The governments of Laos and Myanmar are looking to new horizons and e-commerce to boost trade and create jobs.
Both countries asked the United Nations Conference on Trade and Development (UNCTAD) to carry out a Rapid e-Trade Readiness Assessment to guide them in building the right “e-commerce ecosystems” and provide their policymakers with a blueprint for harnessing the economic and developmental potential offered by online trade.
The reports were showcased on the first day of e-Commerce Week on 16 April.
In Laos, interest in e-commerce has been triggered by a drive towards services-led growth, along with the country’s integration into ASEAN and the negotiations on a Regional Comprehensive Economic Partnership (a free trade agreement between the 10 ASEAN states and the six states with which ASEAN has existing free trade agreements).
With its latest assessments of these two Southeast Asian countries, UNCTAD has now covered e-trade readiness of all three least developed countries in ASEAN (the other is Cambodia) and provided a major boost to these countries’ implementation of the ASEAN’s 2017-2025 Work Programme on E-Commerce.
In Detail: Myanmar
Only a decade ago SIM cards cost upwards of $3,000 in Myanmar, compared to $1.50 now. This has been brought about by an expanding and highly competitive telecommunications market.

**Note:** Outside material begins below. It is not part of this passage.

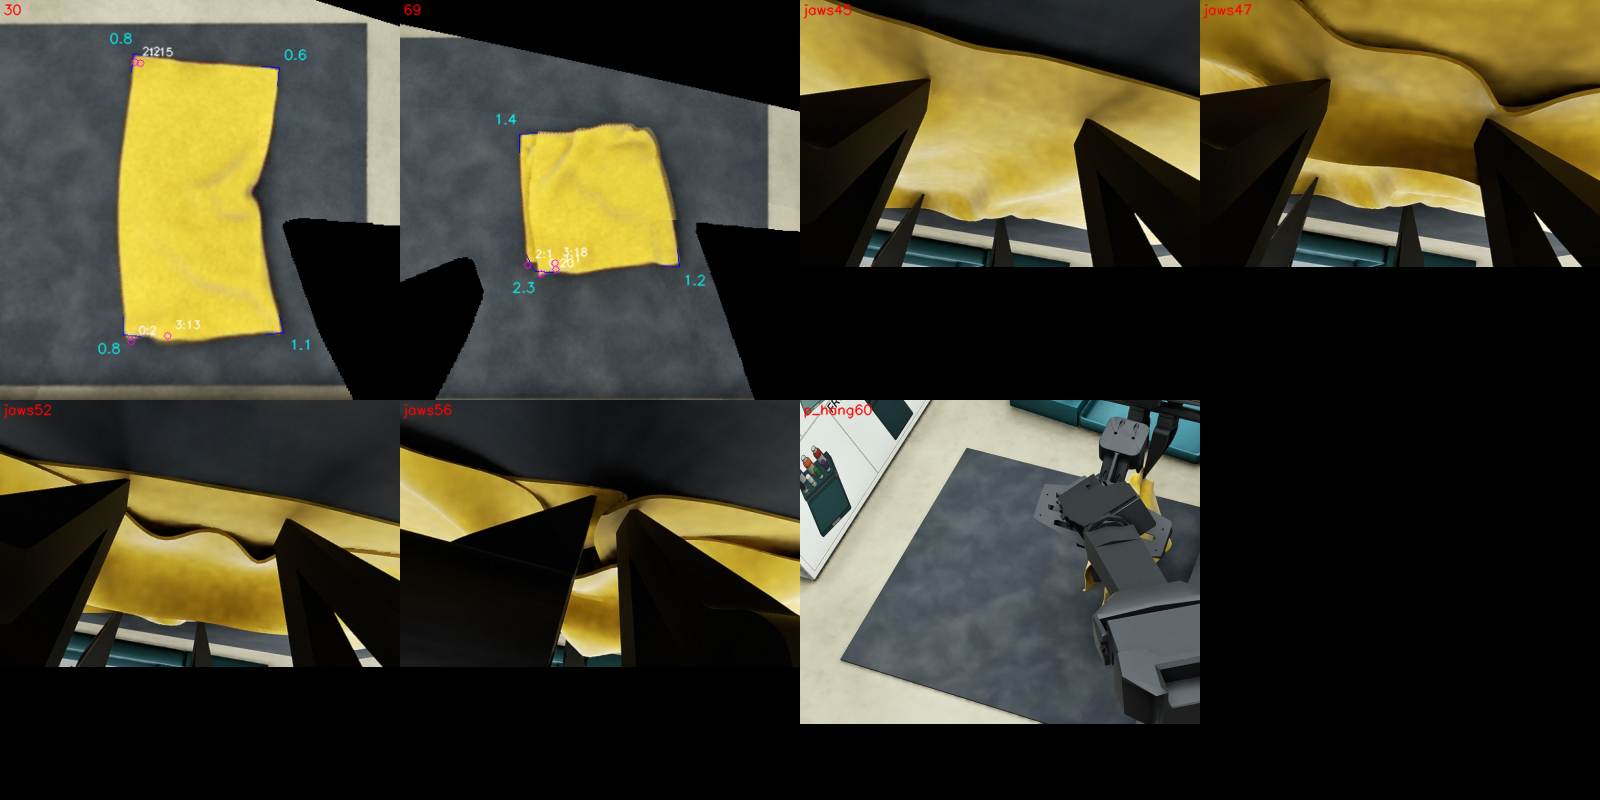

High mobile phone use (close to 100%) and smart-phone penetration of 80% offer unprecedented opportunities to use e-commerce as an economic driver.
This is apt, given the fast pace of private sector growth, but it also presents challenges – internet users heavily rely on Facebook for access to information.
Still, the move from a cash-only to a cashless society remains a long-term goal in a country where only 6% of the population has a bank account, and the use of card payments is rare.
In Detail: Laos
The economy of Laos has continued to show signs of a resurgence over the last several years, and there has been a noticeable shift in its economic outlook.
Interest in the digital economy is triggered by a renewed focus on trade, and especially services. Technology will be an important driver.
It is also essentially a mobile-only country, meaning that 96% of the population who access internet do so on their mobile phones.
However, the country is one of the most expensive in the world when it comes to using information and communications technology: it was recently ranked by International Telecommunication Union as 144 out of 166 countries for the cost of using IT and telecoms services. Unlike Myanmar, mobile money has not yet been taken off, owing to regulatory concerns.